Interpolation of orientation distribution functions in diffusion weighted imaging using multi-tensor model

• Published in: Journal of neuroscience methods Vol. 253; pp. 28 - 37
• Main Authors: Afzali, Maryam, Fatemizadeh, Emad, Soltanian-Zadeh, Hamid
• Format: Journal Article
• Language: English
• Published: Netherlands Elsevier B.V 30.09.2015
• Subjects: Adolescent; Adult; Algorithms; Brain - physiology; Diffusion Magnetic Resonance Imaging; Diffusion weighted imaging (DWI); Epilepsy, Temporal Lobe - pathology; Epilepsy, Temporal Lobe - physiopathology; Female; Fuzzy Logic; Humans; Image Interpretation, Computer-Assisted; Interpolation; Male; Middle Aged; Models, Neurological; Multi-tensor; Orientation; Orientation distribution function (ODF); Pattern Recognition, Automated; Sensitivity and Specificity; Temporal lobe epilepsy (TLE); Young Adult; Interpolation; Orientation distribution function (ODF); Temporal lobe epilepsy (TLE); Diffusion weighted imaging (DWI); Multi-tensor
• ISSN: 0165-0270; 1872-678X
• DOI: 10.1016/j.jneumeth.2015.06.007

•A method is proposed to improve results of diffusion weighted imaging (DWI).•The proposed method interpolates orientation distribution functions (ODFs).•It uses fuzzy clustering to segment ODFs based on principal diffusion directions.•The method is applied to synthetic and real DWI of control and epileptic subjects.•The method improves differentiation of epileptic patients from normal subjects.
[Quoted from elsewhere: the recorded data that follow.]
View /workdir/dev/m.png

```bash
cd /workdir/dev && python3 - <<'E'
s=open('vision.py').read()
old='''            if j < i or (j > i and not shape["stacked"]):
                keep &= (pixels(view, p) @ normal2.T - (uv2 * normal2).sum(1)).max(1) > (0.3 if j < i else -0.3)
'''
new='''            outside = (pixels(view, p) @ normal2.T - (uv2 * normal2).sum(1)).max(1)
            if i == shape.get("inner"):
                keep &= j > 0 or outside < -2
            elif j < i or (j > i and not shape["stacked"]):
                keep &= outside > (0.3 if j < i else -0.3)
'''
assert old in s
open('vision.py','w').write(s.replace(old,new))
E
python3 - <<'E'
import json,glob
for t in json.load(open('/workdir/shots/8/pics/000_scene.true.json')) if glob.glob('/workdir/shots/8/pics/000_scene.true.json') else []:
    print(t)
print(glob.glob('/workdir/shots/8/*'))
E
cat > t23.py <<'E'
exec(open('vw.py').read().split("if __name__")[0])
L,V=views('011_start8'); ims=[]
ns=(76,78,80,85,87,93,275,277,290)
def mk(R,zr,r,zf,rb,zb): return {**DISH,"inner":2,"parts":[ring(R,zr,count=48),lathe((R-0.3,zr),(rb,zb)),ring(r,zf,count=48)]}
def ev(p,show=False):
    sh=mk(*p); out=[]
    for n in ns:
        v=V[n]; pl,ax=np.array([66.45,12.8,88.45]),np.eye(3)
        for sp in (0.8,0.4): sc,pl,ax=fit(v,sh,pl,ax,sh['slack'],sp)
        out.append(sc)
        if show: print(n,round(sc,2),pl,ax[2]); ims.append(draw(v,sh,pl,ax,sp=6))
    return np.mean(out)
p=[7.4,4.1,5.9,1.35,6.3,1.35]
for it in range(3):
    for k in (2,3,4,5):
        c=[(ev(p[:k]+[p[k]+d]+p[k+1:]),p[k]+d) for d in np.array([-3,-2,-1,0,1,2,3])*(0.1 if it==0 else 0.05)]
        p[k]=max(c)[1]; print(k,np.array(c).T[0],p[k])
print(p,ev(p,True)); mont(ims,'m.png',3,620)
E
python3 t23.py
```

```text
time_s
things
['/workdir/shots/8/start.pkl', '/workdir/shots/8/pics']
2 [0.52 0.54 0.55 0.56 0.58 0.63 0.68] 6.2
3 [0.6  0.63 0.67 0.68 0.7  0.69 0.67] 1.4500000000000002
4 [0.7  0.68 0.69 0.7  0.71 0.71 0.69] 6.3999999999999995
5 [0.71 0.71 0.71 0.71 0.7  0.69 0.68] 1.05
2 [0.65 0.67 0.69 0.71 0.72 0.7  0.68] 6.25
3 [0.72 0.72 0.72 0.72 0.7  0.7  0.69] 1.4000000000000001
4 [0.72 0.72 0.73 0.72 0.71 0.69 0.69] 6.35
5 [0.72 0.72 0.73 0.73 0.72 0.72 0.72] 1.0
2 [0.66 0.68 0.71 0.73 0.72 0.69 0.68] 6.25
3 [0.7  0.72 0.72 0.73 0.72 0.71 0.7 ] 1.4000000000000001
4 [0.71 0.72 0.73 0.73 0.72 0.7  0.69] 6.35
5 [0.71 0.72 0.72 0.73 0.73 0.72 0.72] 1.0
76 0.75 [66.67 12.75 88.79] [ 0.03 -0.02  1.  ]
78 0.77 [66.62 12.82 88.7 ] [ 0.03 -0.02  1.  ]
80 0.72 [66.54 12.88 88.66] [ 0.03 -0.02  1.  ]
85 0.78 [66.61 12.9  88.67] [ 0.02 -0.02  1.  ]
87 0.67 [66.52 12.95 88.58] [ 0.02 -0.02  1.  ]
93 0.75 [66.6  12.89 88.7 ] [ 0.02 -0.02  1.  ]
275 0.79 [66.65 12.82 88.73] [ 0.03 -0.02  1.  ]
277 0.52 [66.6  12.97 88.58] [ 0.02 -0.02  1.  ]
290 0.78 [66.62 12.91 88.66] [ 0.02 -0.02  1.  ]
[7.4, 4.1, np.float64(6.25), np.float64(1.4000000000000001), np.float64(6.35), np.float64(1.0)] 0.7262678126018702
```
Diffusion weighted imaging (DWI) is a non-invasive method for investigating the brain white matter structure and can be used to evaluate fiber bundles. However, due to practical constraints, DWI data acquired in clinics are low resolution. This paper proposes a method for interpolation of orientation distribution functions (ODFs). To this end, fuzzy clustering is applied to segment ODFs based on the principal diffusion directions (PDDs). Next, a cluster is modeled by a tensor so that an ODF is represented by a mixture of tensors. For interpolation, each tensor is rotated separately. The method is applied on the synthetic and real DWI data of control and epileptic subjects. Both experiments illustrate capability of the method in increasing spatial resolution of the data in the ODF field properly. The real dataset show that the method is capable of reliable identification of differences between temporal lobe epilepsy (TLE) patients and normal subjects. The method is compared to existing methods. Comparison studies show that the proposed method generates smaller angular errors relative to the existing methods. Another advantage of the method is that it does not require an iterative algorithm to find the tensors. The proposed method is appropriate for increasing resolution in the ODF field and can be applied to clinical data to improve evaluation of white matter fibers in the brain.